The second needed changes in the application workflow - locally
caching results and making sure no read-before-write race conditions
occur.
Lesson #6:
consistency is obviously something you need to think about in
these types of systems. Anti-patterns are generally best avoided.
Erasing data
We have two basic
scenarios where we need to erase data: cleaning-up data that’s too
old and correcting erroneous data. We started out by implementing an
erasing process over Cassandra - as we did with MySQL. This turned
out to be not only ineffective but actually completely unneeded:
old-data can be cleared very easily using Cassandra’s built-in
time-to-live feature; and instead of deleting erroneous data we now
keep all events with an “event version” allowing us to use only
the latest.
Lesson #7: Since
tracking data is a type of CRAP,
we gave up on the update and delete parts of CRUD, and stuck with
creating and reading only.
Current installation specs and numbers
- Dell R720 servers
- 2 x CPU sockets with total 24 cores (12 physical cores and hyperthreading).
- 32GB of RAM
- 6 x 600GB SAS 10K Drives
- 2 x 2TB SATA (for backup)
- 2 x 1GB/sec NICs (for redundancy)
- Currently about 10TB of data in the cluster
- Average write latency: 0.8 ms/op (min 0.5 ms/op, max: 2.5 ms/op)
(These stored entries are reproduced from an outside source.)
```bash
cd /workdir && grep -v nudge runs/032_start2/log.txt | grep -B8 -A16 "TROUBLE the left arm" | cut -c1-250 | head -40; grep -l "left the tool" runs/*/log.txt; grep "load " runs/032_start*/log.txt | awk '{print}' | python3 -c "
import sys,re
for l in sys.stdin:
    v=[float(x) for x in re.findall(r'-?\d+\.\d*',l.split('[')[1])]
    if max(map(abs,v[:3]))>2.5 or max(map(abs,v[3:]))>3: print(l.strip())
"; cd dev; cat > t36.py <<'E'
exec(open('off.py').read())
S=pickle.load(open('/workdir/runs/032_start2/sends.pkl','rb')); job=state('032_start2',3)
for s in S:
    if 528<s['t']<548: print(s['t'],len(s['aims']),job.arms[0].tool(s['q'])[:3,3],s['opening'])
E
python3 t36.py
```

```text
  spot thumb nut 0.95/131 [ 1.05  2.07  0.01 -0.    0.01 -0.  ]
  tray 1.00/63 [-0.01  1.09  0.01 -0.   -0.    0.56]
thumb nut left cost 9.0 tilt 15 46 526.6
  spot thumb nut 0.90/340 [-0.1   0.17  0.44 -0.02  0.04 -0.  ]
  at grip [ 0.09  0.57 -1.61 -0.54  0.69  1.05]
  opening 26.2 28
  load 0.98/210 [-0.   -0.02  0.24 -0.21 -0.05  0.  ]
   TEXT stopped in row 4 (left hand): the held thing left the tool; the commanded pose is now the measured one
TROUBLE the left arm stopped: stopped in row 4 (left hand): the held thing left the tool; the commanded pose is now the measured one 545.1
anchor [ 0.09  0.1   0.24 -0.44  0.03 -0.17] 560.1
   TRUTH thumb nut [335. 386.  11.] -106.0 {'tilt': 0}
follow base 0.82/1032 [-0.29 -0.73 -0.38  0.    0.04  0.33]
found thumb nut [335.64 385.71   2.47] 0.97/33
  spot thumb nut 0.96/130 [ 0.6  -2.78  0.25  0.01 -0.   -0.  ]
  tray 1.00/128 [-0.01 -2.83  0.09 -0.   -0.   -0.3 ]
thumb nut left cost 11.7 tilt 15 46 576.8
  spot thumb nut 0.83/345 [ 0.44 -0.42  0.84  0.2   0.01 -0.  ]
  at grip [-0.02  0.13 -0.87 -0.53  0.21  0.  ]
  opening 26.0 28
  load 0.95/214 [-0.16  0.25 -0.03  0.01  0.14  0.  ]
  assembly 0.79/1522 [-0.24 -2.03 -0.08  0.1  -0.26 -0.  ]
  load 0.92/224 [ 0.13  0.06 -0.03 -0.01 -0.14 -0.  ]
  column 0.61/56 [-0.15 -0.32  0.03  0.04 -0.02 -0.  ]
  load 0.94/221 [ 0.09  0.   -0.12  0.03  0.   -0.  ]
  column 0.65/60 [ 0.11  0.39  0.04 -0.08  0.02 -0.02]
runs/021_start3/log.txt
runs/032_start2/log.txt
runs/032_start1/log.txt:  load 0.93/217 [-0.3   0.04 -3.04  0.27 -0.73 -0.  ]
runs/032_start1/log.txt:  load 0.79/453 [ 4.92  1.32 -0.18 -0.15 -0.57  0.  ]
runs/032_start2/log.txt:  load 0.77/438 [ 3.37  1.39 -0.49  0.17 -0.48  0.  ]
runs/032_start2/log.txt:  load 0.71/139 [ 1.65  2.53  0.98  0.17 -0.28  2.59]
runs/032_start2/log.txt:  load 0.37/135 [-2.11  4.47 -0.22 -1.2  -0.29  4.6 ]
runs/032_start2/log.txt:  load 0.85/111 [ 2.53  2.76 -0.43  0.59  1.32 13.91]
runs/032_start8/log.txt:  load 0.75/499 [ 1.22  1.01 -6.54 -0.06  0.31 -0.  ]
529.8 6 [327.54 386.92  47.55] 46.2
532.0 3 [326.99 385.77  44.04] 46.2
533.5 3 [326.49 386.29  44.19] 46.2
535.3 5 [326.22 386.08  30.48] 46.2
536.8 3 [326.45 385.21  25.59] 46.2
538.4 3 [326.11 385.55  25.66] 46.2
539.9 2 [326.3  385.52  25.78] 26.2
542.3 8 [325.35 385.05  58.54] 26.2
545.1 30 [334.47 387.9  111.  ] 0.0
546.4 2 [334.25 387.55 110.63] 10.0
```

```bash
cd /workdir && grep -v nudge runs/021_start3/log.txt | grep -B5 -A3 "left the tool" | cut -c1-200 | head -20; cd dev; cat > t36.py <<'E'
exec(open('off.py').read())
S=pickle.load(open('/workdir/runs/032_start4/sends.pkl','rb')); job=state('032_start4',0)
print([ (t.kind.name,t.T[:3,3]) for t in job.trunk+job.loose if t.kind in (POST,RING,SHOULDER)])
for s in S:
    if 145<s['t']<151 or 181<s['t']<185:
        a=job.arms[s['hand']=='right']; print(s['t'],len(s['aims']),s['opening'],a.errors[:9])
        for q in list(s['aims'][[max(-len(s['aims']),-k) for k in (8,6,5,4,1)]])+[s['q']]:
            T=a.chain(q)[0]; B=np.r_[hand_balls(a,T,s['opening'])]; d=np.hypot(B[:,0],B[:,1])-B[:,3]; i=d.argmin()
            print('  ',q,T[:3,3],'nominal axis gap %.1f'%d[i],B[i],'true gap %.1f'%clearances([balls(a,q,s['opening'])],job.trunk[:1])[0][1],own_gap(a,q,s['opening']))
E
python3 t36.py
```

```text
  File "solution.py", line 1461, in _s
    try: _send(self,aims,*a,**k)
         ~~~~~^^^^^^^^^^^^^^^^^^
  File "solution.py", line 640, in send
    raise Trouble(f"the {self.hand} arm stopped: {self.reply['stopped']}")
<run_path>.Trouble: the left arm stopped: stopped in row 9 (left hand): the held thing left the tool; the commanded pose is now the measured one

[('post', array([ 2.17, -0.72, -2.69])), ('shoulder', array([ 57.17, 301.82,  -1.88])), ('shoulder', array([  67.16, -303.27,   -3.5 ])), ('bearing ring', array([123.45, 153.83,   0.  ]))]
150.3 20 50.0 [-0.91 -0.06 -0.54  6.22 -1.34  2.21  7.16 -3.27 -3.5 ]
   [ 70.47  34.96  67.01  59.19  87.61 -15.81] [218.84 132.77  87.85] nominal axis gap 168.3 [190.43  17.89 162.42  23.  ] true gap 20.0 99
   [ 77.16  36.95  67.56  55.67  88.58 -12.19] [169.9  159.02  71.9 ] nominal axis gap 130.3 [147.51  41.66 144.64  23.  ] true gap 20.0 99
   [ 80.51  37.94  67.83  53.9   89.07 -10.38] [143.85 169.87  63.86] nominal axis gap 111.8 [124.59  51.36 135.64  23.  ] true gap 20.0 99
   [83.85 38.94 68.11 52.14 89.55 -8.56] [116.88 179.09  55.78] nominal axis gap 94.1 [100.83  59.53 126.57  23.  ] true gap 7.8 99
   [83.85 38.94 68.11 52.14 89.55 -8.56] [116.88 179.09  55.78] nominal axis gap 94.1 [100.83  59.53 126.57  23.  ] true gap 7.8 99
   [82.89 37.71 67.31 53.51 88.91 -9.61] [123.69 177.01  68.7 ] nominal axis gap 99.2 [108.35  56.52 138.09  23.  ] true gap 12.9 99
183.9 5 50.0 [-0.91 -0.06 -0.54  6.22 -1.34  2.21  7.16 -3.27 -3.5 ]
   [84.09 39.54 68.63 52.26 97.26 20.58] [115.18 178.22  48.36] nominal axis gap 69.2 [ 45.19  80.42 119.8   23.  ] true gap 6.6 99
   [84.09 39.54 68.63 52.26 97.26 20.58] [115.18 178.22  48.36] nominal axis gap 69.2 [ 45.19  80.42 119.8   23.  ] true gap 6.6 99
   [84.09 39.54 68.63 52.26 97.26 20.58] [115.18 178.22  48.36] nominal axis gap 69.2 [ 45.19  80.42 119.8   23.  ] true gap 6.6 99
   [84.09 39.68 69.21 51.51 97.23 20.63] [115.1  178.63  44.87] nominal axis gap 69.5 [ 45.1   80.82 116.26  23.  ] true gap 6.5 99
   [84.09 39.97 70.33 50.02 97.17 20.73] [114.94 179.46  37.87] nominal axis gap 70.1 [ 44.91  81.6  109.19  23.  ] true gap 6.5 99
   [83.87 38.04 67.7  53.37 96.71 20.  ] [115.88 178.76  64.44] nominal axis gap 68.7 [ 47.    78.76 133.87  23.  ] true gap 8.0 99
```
- Average read latency: 23 ms/op (min: 11.7 ms/op, max: 40 ms/op)
Development and testing environment
Although setting up a
local cluster for development and testing is relatively easy, it
nevertheless has some pitfalls: how do you clear up data between
tests? how do you allow developers to work without Cassandra at all?
what about QA and staging? Currently, our tests run on both an
embedded server and a dev cluster; there is a separate cluster for
staging; and the application can be configured to be loaded w/o
Cassandra at all.
Lesson #8: as
always, dev-ops are tedious, time consuming tasks that must be
accounted for in any effort-estimation
Transitioning to Cassandra
Due to risk management,
we didn’t want to transition our tracking application all at once
from MySQL to Cassandra. The path chosen was to:
- have the data written both to Cassandra and to MySQL but read-off only from MySQL, just to see how the cluster performs. Then,
- gradually move application servers to read from Cassandra, all the time continuing to write to MySQL in case we needed to backtrack (which indeed we needed, more than once). And finally,
- Stop using MySQL for tracking.
We obviously also had
to migrate old data from MySQL to Cassandra - we wrote a dedicated
process for this. The only down-side of this play-it-safe approach is
that being able to easily “switch back to MySQL” can create a
negative incentive to move forward in the face of obstacles.
Lesson #9: keep
the old data around - you’ll probably need it.